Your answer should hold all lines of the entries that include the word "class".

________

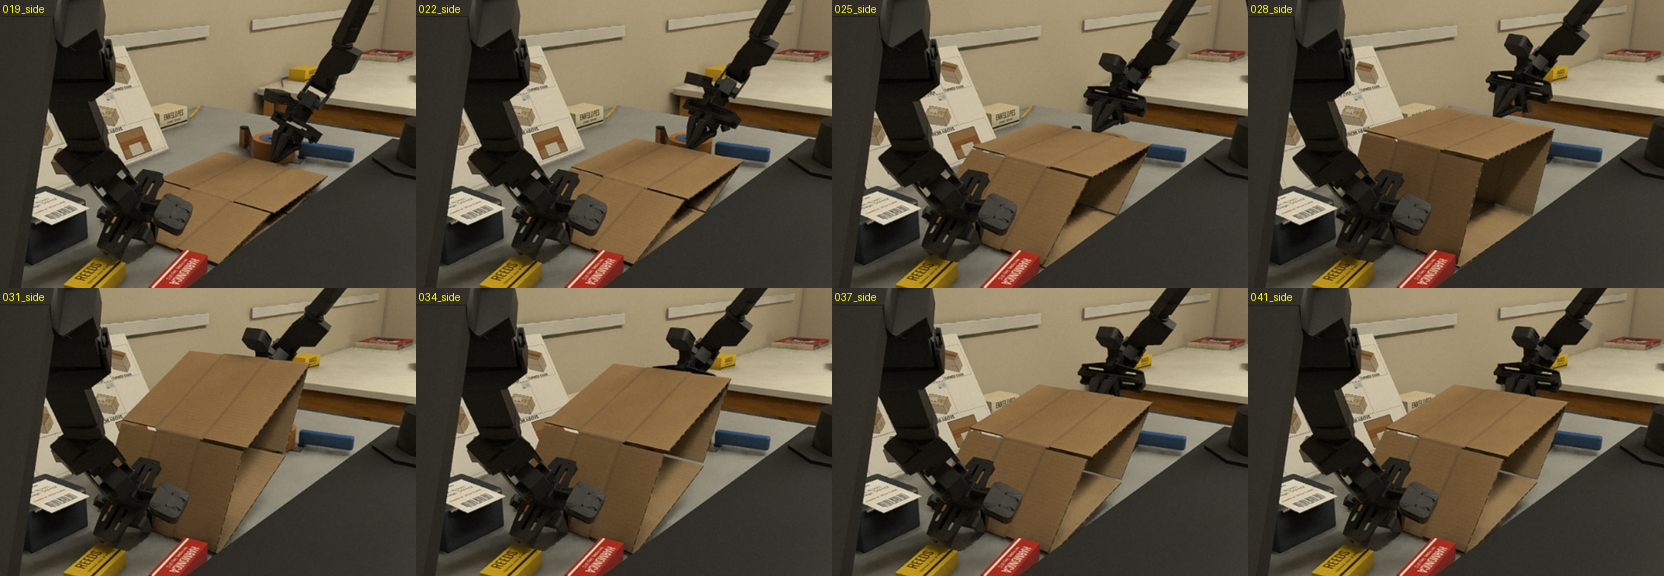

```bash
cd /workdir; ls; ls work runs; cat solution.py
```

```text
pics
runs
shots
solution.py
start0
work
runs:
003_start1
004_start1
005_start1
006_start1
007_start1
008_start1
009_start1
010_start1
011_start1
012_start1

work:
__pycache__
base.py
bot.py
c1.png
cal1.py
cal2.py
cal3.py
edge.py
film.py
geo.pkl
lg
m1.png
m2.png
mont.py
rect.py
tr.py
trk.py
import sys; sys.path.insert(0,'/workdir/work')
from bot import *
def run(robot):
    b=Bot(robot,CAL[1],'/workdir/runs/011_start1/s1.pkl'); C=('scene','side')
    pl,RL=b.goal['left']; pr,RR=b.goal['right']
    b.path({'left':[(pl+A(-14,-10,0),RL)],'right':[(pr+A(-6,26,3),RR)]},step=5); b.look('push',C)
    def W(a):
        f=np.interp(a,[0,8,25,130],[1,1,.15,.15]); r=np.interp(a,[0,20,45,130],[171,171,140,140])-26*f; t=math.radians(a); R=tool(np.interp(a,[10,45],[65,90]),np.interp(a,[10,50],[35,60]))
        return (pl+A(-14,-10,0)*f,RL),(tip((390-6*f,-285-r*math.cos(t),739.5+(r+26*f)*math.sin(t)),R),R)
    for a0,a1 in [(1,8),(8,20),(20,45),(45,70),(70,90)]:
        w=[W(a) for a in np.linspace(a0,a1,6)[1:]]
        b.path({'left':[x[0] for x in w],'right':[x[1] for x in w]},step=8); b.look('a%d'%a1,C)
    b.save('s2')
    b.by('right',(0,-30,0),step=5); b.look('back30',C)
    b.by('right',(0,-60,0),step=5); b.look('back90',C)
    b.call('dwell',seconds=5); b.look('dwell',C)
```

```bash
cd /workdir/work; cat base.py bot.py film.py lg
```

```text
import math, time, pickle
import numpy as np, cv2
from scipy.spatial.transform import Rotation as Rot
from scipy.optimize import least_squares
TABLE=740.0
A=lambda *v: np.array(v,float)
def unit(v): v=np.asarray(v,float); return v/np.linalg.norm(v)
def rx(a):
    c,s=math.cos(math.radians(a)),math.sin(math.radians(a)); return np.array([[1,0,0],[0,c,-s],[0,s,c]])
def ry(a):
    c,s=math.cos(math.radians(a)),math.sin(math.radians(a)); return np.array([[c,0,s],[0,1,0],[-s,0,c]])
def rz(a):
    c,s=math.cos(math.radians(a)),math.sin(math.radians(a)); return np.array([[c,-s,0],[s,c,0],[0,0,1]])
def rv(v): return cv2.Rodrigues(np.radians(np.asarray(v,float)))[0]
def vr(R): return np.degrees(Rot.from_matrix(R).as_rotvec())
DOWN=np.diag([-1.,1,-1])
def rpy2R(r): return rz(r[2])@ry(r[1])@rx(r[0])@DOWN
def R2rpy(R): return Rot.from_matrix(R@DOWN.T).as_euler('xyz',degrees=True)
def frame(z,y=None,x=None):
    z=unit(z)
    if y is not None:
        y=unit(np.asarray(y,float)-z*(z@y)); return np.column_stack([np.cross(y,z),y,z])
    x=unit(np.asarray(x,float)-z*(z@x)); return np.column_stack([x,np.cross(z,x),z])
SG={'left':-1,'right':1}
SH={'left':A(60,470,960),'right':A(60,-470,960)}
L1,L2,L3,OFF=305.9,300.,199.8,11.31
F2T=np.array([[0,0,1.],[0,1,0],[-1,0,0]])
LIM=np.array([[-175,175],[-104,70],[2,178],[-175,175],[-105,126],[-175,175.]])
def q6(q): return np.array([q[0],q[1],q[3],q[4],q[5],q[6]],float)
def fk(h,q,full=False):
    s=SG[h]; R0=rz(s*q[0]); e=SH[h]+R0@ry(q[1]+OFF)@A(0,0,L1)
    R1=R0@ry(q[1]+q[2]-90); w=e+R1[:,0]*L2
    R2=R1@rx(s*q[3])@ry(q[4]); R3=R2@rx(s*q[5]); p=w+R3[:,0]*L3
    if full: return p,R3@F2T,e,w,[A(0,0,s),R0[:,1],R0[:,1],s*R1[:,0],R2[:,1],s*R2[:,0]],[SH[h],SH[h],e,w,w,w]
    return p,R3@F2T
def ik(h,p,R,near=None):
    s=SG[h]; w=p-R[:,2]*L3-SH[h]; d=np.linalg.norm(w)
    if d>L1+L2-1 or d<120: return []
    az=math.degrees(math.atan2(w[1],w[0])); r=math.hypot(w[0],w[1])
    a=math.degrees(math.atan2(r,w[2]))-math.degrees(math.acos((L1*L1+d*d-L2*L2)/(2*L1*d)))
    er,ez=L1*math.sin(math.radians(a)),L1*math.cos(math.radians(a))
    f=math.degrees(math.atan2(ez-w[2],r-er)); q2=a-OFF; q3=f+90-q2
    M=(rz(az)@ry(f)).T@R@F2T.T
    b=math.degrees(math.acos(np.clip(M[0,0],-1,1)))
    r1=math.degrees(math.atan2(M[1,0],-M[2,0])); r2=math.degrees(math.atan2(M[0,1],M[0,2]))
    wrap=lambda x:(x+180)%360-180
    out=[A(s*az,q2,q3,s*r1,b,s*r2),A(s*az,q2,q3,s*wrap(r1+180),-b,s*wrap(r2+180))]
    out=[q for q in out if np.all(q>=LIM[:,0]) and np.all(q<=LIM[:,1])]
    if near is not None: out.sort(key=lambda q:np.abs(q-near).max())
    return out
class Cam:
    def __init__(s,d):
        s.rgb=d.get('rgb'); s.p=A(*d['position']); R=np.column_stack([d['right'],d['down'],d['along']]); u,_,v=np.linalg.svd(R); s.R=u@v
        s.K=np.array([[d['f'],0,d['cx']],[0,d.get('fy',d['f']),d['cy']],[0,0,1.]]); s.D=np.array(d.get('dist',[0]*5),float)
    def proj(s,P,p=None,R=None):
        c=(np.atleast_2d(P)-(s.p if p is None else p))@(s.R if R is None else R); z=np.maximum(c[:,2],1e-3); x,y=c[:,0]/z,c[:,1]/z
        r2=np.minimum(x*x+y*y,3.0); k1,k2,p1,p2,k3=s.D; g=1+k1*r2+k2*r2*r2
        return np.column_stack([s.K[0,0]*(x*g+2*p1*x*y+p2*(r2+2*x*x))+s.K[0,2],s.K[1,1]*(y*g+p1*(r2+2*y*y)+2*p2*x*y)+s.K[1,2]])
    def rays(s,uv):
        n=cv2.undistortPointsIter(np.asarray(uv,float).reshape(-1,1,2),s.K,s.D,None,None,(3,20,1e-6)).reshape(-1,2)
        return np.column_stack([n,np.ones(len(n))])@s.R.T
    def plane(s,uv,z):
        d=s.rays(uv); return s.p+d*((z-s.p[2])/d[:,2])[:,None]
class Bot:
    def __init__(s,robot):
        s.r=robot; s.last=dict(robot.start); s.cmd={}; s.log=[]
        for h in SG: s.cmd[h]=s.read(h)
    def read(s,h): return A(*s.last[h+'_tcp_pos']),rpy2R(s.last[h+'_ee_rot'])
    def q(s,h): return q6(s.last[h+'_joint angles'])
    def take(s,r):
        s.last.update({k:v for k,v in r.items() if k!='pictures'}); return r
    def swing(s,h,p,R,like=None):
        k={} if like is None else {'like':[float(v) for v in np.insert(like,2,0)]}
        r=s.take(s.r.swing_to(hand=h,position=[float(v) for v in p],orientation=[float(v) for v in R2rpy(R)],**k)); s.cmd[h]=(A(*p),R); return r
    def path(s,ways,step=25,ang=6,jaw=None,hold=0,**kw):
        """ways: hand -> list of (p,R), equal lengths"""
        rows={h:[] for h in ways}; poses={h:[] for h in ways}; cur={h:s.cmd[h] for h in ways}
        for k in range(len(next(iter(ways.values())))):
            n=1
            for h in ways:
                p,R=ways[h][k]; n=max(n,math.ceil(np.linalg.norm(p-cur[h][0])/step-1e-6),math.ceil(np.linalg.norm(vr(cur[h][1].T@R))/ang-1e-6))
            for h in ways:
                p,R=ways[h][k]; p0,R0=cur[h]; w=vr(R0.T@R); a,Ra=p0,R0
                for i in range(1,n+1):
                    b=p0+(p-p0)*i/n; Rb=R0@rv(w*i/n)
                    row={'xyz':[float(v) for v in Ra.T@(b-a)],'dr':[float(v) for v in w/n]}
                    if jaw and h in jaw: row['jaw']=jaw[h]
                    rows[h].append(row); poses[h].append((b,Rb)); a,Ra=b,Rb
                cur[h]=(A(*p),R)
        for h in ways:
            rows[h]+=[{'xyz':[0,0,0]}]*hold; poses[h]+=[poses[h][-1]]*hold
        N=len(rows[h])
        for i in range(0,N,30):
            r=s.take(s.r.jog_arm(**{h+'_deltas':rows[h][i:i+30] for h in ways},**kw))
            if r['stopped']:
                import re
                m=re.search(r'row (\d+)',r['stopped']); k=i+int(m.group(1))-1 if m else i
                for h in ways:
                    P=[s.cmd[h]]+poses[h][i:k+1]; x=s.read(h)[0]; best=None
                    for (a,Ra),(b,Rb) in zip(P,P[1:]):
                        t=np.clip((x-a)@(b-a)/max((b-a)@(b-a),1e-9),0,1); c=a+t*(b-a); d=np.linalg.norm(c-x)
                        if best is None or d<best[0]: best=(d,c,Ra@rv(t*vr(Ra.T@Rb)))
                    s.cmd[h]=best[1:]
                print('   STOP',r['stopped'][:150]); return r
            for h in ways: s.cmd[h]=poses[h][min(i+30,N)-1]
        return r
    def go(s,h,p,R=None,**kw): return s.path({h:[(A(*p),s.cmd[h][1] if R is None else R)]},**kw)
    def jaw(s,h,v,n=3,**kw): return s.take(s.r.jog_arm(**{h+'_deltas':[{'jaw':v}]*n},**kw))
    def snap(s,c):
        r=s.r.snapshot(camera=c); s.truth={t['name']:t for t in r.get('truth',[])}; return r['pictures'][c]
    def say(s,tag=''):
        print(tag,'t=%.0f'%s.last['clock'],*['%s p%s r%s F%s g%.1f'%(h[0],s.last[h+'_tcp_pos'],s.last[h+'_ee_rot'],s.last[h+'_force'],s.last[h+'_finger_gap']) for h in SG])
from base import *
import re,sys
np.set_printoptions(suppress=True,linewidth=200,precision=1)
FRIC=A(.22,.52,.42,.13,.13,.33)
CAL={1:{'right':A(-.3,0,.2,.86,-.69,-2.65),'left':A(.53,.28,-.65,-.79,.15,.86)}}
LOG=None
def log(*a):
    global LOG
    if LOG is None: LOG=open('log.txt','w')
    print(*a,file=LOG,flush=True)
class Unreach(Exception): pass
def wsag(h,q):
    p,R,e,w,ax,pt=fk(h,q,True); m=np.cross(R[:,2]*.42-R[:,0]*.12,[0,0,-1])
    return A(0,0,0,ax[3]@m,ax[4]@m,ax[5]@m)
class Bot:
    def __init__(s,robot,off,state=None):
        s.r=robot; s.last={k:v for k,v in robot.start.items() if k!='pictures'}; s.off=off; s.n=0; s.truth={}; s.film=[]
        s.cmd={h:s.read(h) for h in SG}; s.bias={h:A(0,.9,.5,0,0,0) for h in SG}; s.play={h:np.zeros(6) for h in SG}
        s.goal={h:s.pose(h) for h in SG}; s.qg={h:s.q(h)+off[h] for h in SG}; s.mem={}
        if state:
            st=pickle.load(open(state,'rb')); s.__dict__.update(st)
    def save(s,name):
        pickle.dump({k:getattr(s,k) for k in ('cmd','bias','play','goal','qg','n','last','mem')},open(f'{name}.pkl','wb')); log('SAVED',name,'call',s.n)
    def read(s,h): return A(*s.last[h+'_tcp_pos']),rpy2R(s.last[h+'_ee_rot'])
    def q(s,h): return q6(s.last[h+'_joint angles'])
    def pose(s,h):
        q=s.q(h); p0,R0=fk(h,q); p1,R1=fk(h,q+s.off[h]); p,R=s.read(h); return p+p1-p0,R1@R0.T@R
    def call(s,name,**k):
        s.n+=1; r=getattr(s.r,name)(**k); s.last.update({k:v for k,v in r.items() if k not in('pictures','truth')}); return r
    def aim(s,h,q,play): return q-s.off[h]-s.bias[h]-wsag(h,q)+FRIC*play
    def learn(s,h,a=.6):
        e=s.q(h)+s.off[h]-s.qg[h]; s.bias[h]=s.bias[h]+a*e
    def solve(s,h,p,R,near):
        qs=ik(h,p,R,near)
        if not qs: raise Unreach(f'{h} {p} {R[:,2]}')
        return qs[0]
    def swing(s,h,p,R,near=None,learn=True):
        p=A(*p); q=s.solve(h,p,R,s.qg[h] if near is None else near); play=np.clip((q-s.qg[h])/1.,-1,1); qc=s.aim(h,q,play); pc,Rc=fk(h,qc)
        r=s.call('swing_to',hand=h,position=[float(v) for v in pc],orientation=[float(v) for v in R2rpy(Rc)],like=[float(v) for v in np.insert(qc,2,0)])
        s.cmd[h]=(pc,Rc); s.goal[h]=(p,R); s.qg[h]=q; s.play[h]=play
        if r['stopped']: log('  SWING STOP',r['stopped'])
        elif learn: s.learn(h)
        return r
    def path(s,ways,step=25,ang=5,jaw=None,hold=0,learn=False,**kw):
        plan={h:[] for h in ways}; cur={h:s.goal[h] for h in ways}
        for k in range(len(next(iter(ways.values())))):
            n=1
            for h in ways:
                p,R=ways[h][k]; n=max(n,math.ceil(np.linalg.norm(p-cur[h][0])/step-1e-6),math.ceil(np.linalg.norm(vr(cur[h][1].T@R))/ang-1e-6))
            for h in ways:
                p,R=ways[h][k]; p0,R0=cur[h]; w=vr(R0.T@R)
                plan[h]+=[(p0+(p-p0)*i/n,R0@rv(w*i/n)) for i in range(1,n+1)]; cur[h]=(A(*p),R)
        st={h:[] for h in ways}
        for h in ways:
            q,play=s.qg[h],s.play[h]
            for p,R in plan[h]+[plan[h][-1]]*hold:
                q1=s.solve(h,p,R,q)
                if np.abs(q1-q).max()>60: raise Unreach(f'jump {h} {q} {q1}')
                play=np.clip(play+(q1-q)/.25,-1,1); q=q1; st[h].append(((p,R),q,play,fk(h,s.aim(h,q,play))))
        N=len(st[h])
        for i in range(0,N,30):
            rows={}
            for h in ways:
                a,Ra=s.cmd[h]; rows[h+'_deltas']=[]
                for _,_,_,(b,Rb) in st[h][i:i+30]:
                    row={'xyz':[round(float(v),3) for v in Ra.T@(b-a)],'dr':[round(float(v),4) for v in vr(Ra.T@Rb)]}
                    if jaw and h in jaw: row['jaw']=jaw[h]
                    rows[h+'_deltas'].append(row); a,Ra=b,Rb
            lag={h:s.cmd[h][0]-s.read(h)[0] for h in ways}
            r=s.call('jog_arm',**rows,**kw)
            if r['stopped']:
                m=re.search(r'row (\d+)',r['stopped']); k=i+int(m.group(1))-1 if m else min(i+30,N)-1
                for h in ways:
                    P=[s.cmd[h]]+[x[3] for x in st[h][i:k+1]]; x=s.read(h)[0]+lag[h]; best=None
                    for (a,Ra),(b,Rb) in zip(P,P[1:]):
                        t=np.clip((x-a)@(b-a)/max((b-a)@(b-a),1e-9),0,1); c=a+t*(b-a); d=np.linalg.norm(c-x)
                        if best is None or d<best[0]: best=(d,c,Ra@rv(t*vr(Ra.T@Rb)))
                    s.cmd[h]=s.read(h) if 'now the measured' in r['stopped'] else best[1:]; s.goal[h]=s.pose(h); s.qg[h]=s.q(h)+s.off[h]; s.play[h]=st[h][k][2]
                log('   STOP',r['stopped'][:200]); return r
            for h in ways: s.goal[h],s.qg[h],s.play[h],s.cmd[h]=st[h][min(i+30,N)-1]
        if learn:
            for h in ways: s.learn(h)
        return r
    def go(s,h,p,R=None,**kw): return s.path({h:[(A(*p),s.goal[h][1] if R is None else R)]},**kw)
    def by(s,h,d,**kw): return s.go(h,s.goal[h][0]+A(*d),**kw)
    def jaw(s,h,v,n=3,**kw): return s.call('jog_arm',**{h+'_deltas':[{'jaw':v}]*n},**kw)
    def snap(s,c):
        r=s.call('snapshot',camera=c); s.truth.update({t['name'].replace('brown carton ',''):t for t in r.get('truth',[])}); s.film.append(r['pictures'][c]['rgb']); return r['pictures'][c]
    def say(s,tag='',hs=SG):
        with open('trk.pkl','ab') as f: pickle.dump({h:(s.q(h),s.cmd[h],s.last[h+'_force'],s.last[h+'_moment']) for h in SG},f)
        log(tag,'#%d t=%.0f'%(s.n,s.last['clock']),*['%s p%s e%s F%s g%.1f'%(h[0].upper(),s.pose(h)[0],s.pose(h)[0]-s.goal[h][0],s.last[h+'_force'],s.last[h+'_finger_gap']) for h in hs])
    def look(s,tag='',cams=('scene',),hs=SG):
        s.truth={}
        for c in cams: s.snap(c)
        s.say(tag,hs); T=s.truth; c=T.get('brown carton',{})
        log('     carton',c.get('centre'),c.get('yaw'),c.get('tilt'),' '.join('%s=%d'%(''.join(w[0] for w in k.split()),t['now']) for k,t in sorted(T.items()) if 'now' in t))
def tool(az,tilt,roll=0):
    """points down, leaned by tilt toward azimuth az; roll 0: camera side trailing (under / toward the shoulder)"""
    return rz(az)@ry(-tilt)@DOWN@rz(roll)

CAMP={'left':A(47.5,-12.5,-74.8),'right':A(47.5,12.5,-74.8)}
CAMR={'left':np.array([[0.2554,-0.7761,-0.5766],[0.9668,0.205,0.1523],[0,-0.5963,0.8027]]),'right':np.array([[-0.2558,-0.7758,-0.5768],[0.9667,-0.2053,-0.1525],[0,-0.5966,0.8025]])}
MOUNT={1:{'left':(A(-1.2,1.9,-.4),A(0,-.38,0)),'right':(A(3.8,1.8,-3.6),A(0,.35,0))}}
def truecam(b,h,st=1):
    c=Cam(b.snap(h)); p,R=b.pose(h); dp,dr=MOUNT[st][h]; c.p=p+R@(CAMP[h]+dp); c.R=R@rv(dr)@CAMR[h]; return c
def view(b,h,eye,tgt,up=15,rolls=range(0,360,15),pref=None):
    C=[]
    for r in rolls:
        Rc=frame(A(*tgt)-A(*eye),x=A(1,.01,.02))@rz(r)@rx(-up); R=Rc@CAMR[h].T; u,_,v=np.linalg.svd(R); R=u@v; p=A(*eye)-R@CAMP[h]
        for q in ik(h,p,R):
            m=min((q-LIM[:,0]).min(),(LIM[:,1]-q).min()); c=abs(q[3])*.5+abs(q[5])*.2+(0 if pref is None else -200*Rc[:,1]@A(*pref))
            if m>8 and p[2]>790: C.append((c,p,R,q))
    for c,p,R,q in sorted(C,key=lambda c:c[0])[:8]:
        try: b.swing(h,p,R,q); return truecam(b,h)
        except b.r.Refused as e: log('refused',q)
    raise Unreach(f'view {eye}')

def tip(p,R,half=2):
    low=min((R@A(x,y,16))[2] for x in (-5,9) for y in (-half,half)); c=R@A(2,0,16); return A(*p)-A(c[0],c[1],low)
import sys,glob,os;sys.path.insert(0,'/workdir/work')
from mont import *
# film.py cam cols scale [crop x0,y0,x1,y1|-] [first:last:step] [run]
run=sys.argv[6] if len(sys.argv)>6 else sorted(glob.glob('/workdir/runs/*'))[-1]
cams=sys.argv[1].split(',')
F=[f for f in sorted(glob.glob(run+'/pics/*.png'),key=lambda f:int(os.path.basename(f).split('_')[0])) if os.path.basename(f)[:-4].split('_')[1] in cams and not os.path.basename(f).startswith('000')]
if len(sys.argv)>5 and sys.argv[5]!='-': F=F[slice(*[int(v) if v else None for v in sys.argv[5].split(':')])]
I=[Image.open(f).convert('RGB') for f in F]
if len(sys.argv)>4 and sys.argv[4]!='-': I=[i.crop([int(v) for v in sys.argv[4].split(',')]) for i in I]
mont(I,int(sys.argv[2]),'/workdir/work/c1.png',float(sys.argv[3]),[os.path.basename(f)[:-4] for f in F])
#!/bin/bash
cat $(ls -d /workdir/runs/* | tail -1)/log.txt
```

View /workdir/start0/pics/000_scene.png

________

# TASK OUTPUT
class Cam:
class Bot:
class Unreach(Exception): pass
class Bot:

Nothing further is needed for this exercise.